Nach dem Strahlentod von Litwinenko vor einer Woche sollte Scaramella von Scotland Yard als Zeuge vernommen werden. Der Italiener hatte angeblich geglaubt, dass sowohl er als auch Litwinenko verfolgt würden.

Aufregung über Prodi-Dossier
Scaramella geriet in Italien zuletzt nicht nur wegen seiner Rolle im Litwinenko-Krimi in die Schlagzeilen.

Dem italienische Kontaktmann Litwinenkos wird laut italienischen Medienberichten auch vorgeworfen, Dossiers zu dem italienischen Regierungschef Romano Prodi und anderen Mitgliedern der in Rom regierenden Mitte-Links-Koalition angelegt zu haben, um diesen durch einen Nachweis möglicher KGB-Verbindungen zu schaden.

Litwinenko obduziert
Am Freitag wurde die Leiche des Litwinenkos unter besonderen Sicherheitsmaßnahmen obduziert. Die Pathologen schützten sich vor radioaktiver Strahlung, da in dem Körper des 43-jährigen hohe Dosen von Polonium 210 nachgewiesen worden waren.

An der Obduktion nahmen drei Pathologen teil: einer aus dem britischen Innenministerium, einer im Auftrag von Litwinenkos Familie und der dritte als unabhängiger Experte.

Die Ergebnisse der Obduktion werden anschließend von Toxikologen ausgewertet.
Die Ermittler erhoffen sich von der Untersuchung Aufschluss darüber, wie das Polonium 210 in den Körper Litwinenkos gelangen konnte. Das Ergebnis wird in einigen Tagen erwartet.

Verdacht gegen russischen Geheimdienst
In der Affäre richtet sich der Verdacht unterdessen zunehmend gegen den russischen Geheimdienst. Scotland Yard hält es nach Angaben der britischen Tageszeitung "The Guardian" (Freitag-Ausgabe) für "wahrscheinlich", dass der Exil-Russe und ehemalige Agent des Geheimdienstes FSB das Opfer eines Komplotts von früheren oder jetzigen FSB-Mitarbeitern wurde.

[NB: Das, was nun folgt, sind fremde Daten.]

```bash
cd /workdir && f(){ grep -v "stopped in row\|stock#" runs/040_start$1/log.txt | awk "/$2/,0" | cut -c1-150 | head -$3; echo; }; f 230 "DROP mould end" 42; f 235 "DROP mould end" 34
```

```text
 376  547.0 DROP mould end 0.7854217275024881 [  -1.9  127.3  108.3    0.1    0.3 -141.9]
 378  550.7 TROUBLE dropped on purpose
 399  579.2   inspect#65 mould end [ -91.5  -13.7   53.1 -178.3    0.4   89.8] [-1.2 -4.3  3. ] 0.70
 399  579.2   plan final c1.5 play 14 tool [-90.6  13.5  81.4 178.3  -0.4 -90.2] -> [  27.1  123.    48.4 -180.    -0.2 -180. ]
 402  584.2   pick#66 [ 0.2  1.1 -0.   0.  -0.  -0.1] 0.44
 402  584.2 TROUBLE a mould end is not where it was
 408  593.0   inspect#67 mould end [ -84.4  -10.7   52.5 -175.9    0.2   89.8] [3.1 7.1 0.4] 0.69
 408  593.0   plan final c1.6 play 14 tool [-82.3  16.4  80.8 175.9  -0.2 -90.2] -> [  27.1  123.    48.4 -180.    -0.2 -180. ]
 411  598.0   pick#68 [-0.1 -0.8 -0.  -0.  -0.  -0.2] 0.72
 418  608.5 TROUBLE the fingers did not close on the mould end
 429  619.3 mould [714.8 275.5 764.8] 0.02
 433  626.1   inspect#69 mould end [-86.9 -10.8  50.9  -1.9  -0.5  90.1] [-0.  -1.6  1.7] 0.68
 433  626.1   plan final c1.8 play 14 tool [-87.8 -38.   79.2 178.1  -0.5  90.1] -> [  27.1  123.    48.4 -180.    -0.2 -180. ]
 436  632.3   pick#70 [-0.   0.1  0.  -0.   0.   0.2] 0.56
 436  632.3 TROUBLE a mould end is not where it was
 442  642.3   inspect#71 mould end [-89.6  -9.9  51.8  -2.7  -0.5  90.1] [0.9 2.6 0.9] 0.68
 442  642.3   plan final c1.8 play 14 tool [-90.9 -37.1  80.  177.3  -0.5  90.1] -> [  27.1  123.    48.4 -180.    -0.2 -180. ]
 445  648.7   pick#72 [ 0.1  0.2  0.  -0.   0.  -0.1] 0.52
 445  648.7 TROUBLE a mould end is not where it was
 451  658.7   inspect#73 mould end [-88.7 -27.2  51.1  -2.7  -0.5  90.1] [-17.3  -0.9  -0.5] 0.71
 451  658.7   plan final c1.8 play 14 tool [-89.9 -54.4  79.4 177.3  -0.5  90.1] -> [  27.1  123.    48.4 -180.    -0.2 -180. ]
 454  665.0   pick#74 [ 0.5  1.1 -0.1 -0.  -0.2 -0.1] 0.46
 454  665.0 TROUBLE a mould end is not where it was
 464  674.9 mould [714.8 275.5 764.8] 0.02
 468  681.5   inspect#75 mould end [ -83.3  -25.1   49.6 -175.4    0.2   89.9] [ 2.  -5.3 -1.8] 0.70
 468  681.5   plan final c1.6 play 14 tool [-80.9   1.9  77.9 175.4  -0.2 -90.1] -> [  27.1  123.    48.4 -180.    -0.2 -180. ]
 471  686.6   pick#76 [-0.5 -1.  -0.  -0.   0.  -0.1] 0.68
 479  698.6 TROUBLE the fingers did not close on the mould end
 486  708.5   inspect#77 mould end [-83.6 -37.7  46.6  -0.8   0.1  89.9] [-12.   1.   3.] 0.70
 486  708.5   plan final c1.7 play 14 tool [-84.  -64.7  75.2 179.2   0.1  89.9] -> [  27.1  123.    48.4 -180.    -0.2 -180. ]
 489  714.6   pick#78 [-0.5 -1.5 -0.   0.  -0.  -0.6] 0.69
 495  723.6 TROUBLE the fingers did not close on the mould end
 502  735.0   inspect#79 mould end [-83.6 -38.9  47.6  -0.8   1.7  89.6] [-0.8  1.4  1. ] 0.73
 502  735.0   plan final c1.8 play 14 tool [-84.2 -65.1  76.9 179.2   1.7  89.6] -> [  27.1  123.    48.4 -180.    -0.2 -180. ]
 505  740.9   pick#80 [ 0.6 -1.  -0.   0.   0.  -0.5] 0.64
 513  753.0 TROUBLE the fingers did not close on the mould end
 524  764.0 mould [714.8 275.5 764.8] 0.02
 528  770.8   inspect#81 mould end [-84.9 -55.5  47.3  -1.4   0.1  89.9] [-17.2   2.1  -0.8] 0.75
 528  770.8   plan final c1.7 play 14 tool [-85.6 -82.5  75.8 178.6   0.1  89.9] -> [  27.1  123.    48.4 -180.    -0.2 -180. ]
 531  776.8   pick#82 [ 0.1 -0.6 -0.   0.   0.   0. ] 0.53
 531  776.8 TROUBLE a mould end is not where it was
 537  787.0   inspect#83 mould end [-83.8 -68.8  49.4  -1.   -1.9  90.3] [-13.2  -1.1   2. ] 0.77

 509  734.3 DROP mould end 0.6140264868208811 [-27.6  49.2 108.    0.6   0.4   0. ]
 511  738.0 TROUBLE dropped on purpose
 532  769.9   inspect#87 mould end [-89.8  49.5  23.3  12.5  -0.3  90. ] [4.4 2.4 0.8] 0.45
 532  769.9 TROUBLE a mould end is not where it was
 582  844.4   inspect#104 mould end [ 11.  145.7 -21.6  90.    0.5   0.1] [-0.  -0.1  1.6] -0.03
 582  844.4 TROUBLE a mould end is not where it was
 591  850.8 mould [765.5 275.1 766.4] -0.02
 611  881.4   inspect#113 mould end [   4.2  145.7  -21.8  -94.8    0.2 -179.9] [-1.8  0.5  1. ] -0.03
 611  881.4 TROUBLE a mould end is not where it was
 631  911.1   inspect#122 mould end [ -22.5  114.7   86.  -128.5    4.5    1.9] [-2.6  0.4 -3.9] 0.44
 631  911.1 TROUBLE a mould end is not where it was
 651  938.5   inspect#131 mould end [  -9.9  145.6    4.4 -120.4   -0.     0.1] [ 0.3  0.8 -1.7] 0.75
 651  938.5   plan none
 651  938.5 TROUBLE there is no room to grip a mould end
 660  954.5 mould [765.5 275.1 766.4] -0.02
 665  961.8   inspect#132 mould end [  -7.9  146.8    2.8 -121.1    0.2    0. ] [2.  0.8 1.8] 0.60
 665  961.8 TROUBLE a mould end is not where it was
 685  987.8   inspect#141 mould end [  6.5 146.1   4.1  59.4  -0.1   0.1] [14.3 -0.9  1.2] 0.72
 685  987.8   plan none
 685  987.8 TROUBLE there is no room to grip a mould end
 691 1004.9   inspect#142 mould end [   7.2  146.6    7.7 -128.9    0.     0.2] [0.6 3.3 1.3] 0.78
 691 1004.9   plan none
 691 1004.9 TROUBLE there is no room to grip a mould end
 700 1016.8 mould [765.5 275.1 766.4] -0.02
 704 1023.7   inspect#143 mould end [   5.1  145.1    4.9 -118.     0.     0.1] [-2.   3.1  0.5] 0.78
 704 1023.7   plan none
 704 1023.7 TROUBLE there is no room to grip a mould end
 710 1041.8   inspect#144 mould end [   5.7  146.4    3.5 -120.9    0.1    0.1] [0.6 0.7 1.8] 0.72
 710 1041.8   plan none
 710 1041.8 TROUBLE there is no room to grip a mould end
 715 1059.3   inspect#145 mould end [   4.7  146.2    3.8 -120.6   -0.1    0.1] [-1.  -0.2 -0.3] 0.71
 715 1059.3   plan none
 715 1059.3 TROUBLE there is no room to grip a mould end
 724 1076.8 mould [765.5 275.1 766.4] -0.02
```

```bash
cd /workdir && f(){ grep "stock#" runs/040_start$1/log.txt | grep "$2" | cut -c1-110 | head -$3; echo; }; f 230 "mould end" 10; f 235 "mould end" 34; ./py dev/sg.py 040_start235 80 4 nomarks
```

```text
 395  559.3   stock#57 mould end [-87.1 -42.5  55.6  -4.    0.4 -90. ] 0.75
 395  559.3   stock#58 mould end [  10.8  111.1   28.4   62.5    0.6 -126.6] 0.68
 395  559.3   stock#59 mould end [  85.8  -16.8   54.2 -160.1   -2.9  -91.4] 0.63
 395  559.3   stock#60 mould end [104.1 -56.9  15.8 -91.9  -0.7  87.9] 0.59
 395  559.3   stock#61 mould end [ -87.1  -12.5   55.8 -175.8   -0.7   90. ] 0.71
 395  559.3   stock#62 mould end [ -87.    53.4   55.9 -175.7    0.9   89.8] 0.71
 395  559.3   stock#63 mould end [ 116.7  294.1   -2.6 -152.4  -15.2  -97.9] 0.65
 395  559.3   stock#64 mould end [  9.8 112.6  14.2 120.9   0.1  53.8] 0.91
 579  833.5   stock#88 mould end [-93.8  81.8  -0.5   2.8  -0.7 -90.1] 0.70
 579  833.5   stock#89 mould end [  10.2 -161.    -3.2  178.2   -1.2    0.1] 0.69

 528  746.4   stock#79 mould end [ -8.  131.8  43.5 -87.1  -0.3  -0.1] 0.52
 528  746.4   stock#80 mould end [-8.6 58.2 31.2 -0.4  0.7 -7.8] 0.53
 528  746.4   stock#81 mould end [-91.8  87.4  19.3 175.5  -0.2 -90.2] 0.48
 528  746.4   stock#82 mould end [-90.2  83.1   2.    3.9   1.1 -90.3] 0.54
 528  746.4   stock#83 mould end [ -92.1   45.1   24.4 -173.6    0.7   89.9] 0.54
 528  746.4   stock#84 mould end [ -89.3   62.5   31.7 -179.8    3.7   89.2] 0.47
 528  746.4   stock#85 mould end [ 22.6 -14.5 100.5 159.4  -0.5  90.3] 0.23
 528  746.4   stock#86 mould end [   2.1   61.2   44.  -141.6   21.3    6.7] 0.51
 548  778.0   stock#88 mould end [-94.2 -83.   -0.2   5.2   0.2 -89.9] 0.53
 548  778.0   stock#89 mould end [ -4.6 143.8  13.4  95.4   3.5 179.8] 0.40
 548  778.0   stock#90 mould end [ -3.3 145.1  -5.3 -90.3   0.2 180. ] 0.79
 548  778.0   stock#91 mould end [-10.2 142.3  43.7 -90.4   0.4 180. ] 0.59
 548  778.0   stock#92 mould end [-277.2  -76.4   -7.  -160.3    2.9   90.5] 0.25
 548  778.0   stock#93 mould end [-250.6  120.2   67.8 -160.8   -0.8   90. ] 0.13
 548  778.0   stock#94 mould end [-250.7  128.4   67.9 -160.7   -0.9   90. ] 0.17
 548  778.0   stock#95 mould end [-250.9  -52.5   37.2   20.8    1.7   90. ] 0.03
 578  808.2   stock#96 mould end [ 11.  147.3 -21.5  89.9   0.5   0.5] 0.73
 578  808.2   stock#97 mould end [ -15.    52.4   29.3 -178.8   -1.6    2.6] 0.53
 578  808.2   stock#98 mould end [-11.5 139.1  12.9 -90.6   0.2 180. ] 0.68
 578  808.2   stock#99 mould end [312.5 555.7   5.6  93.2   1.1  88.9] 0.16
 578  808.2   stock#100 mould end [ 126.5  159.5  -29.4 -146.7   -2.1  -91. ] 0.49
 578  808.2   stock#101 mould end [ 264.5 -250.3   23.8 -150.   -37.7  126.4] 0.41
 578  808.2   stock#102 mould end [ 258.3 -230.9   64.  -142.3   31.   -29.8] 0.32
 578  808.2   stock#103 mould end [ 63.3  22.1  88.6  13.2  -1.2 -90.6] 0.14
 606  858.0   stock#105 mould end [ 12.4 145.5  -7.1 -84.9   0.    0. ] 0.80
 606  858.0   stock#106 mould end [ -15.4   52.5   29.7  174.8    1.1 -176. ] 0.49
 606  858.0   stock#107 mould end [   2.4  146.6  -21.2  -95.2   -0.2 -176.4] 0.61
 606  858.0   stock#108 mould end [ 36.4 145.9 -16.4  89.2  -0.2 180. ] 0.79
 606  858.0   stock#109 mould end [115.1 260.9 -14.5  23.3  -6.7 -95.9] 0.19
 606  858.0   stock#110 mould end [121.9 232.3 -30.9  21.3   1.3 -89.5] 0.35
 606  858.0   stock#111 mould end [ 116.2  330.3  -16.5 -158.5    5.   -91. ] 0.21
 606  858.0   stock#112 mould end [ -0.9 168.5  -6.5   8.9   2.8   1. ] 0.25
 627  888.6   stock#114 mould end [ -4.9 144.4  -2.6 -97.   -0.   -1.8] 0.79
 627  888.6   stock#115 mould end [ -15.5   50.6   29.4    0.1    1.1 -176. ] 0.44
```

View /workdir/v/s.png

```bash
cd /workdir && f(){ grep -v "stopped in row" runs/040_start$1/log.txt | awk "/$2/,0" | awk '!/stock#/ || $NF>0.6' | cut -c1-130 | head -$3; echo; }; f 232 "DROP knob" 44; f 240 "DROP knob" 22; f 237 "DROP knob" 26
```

Eine "offizielle" Beteiligung des russischen Staates beispielsweise in Form eines Mordauftrages gilt für die Ermittler offenbar als ausgeschlossen, hieß es in dem Bericht weiter.

Verdächtige Fußballfans
Derzeit konzentrierten sich die Ermittlungen auf eine Gruppe von fünf oder mehr Russen, die zu einem Fußballspiel zwischen Arsenal London und ZSKA Moskau am 1. November in die britische Hauptstadt gekommen waren.

Sie flogen anschließend zurück nach Moskau. Die britische Polizei glaube, dass der Schlüssel für Litwinenkos Tod bei dieser Gruppe liege, berichtete der "Guardian".

WC in Hotel am stärksten verseucht
Die radioaktive Verseuchung, die an mehreren Orten in London gemessen wurde, war demnach auf den Toiletten jenes Hotels, in dem das Treffen stattgefunden hatte, am höchsten.

Diese Verseuchung war über dem zulässigen Grenzwert. In der Sushi-Bar, in die Litwinenko später ging, war die Radioaktivität deutlich geringer.

Aufregung in ganz Europa
Litwinenko war nach längerem Leiden am Donnerstagabend vergangener Woche gestorben. Die Affäre sorgt inzwischen in ganz Europa für Aufregung.

Nach der Entdeckung von radioaktiven Spuren in zwei British-Airways-Passagierflugzeugen bat die Fluggesellschaft mehr als 30.000 Fluggäste, sich zu melden. Die Gefahr einer Verstrahlung ist nach offiziellen Angaben aber sehr gering.